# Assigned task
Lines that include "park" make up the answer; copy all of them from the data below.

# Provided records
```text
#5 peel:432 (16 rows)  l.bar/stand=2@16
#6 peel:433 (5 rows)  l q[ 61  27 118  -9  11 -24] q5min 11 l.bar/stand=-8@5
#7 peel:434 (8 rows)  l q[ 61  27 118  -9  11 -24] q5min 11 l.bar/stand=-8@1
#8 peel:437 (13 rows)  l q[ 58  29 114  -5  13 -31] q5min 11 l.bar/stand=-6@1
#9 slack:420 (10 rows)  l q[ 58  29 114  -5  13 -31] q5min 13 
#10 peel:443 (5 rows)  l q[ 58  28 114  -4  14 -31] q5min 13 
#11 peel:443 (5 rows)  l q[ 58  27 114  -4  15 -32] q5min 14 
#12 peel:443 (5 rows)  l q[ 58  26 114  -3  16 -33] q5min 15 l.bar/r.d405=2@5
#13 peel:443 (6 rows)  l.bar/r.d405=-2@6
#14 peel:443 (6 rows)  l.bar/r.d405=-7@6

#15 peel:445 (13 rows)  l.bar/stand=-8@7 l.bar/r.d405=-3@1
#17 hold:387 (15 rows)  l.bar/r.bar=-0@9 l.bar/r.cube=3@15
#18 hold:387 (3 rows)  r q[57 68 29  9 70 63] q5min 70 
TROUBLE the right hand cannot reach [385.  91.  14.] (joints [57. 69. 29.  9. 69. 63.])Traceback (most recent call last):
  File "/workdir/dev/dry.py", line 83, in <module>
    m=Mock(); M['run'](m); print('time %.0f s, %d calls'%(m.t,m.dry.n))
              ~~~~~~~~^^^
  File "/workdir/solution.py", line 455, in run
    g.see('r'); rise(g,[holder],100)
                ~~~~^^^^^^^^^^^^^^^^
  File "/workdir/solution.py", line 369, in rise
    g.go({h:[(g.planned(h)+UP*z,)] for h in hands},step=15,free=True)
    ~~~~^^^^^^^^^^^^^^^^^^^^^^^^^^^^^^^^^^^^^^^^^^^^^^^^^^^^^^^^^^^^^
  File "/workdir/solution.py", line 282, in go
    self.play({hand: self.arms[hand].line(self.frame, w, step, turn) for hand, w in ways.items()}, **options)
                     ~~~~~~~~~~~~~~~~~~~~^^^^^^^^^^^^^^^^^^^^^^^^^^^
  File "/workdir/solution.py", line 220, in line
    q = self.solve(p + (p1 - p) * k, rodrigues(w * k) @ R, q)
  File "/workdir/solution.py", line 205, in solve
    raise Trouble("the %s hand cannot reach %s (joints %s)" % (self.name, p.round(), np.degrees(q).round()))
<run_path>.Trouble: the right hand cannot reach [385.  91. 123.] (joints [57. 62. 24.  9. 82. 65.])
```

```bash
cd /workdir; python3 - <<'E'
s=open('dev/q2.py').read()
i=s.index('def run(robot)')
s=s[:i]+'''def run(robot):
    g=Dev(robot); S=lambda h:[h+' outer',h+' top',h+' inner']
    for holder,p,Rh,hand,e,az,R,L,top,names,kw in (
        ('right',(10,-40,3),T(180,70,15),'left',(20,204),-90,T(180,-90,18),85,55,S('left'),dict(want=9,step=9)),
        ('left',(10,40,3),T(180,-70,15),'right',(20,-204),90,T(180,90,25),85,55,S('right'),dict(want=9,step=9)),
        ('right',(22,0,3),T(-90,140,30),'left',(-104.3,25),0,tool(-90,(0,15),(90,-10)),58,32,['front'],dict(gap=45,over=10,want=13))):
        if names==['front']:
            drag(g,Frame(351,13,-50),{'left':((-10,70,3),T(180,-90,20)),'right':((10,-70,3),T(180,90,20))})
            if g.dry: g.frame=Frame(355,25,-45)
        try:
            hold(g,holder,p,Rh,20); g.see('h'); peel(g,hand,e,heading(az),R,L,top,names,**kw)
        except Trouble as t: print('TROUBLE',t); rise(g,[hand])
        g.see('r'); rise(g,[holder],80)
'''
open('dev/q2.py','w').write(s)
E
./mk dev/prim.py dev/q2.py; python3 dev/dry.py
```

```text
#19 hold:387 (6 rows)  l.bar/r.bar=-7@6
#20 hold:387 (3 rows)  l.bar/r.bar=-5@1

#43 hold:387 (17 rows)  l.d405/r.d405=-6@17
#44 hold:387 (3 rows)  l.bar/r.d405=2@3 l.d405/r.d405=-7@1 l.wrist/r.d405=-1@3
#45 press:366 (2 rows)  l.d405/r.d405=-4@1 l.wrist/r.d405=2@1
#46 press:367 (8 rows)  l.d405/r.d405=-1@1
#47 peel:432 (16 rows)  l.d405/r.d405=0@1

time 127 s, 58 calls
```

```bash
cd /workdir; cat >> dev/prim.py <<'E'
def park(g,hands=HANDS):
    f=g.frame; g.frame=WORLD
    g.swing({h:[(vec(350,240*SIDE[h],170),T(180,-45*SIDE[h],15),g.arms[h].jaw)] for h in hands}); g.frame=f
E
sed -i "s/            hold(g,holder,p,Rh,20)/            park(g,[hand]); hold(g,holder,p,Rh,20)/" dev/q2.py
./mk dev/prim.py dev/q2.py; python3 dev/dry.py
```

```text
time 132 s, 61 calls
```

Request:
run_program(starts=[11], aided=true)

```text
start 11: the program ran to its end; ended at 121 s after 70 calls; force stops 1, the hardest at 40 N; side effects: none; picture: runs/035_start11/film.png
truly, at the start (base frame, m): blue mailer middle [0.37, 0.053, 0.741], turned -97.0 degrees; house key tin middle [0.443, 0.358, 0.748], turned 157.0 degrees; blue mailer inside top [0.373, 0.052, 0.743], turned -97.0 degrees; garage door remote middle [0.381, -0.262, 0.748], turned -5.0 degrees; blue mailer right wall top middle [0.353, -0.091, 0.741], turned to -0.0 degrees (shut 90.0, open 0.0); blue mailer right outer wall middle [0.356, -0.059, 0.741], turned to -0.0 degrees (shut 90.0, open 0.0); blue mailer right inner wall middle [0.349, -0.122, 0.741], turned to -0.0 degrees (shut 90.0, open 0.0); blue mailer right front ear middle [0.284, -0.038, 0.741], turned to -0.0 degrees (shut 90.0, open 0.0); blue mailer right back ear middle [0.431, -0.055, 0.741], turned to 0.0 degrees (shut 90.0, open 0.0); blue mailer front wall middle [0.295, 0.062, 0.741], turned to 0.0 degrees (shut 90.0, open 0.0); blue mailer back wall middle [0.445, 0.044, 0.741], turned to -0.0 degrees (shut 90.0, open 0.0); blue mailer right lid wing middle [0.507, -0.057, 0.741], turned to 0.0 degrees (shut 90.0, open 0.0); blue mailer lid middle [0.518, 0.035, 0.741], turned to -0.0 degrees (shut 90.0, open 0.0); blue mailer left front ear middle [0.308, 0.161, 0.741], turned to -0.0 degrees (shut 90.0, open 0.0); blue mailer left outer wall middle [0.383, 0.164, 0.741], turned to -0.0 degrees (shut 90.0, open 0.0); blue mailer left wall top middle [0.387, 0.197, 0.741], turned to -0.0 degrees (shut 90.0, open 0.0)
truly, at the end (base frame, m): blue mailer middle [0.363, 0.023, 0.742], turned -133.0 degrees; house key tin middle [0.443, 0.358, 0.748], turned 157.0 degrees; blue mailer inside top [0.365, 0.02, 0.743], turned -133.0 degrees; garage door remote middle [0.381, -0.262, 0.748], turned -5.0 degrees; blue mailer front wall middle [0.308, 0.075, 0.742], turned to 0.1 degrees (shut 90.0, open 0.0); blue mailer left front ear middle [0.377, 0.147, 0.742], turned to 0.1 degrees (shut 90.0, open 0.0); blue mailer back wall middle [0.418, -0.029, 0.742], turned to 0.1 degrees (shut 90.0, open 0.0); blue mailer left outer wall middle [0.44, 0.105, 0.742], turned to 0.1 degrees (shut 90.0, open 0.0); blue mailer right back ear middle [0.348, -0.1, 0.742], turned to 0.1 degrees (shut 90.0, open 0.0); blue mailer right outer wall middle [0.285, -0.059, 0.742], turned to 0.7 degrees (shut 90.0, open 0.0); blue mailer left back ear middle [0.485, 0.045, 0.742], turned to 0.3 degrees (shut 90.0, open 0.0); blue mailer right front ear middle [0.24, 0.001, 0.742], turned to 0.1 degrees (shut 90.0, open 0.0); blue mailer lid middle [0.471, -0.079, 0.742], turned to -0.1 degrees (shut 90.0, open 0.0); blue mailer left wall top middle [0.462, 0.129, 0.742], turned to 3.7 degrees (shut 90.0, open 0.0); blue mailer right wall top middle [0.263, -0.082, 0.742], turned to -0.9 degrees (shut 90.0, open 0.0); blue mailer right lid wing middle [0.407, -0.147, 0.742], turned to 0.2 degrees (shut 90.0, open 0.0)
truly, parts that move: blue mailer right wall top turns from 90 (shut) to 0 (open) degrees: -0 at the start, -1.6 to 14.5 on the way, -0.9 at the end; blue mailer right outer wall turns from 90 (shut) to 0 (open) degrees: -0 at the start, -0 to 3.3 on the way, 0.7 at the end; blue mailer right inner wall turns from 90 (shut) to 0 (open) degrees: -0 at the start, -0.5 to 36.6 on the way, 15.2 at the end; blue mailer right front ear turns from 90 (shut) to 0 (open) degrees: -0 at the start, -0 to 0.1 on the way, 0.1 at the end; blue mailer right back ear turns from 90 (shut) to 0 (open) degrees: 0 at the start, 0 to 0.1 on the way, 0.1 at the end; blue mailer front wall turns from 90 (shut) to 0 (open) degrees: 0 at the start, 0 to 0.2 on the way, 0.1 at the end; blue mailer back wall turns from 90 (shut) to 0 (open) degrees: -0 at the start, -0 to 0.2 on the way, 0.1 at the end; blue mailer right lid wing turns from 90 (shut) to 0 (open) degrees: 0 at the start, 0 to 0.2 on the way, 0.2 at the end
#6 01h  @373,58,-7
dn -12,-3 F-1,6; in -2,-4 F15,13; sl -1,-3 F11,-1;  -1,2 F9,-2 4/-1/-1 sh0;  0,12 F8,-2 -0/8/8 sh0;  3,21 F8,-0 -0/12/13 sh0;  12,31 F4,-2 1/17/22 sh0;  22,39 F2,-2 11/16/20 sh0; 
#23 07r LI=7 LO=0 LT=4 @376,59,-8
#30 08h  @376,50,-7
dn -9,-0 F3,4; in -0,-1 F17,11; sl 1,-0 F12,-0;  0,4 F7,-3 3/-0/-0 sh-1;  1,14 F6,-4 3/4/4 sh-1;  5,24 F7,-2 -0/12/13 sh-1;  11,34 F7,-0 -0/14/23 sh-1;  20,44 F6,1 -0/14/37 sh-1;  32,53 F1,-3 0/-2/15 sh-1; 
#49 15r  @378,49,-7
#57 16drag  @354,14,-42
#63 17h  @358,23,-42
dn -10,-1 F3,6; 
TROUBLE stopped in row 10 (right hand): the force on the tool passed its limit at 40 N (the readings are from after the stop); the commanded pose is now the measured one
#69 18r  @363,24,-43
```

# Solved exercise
def park(g,hands=HANDS):
sed -i "s/            hold(g,holder,p,Rh,20)/            park(g,[hand]); hold(g,holder,p,Rh,20)/" dev/q2.py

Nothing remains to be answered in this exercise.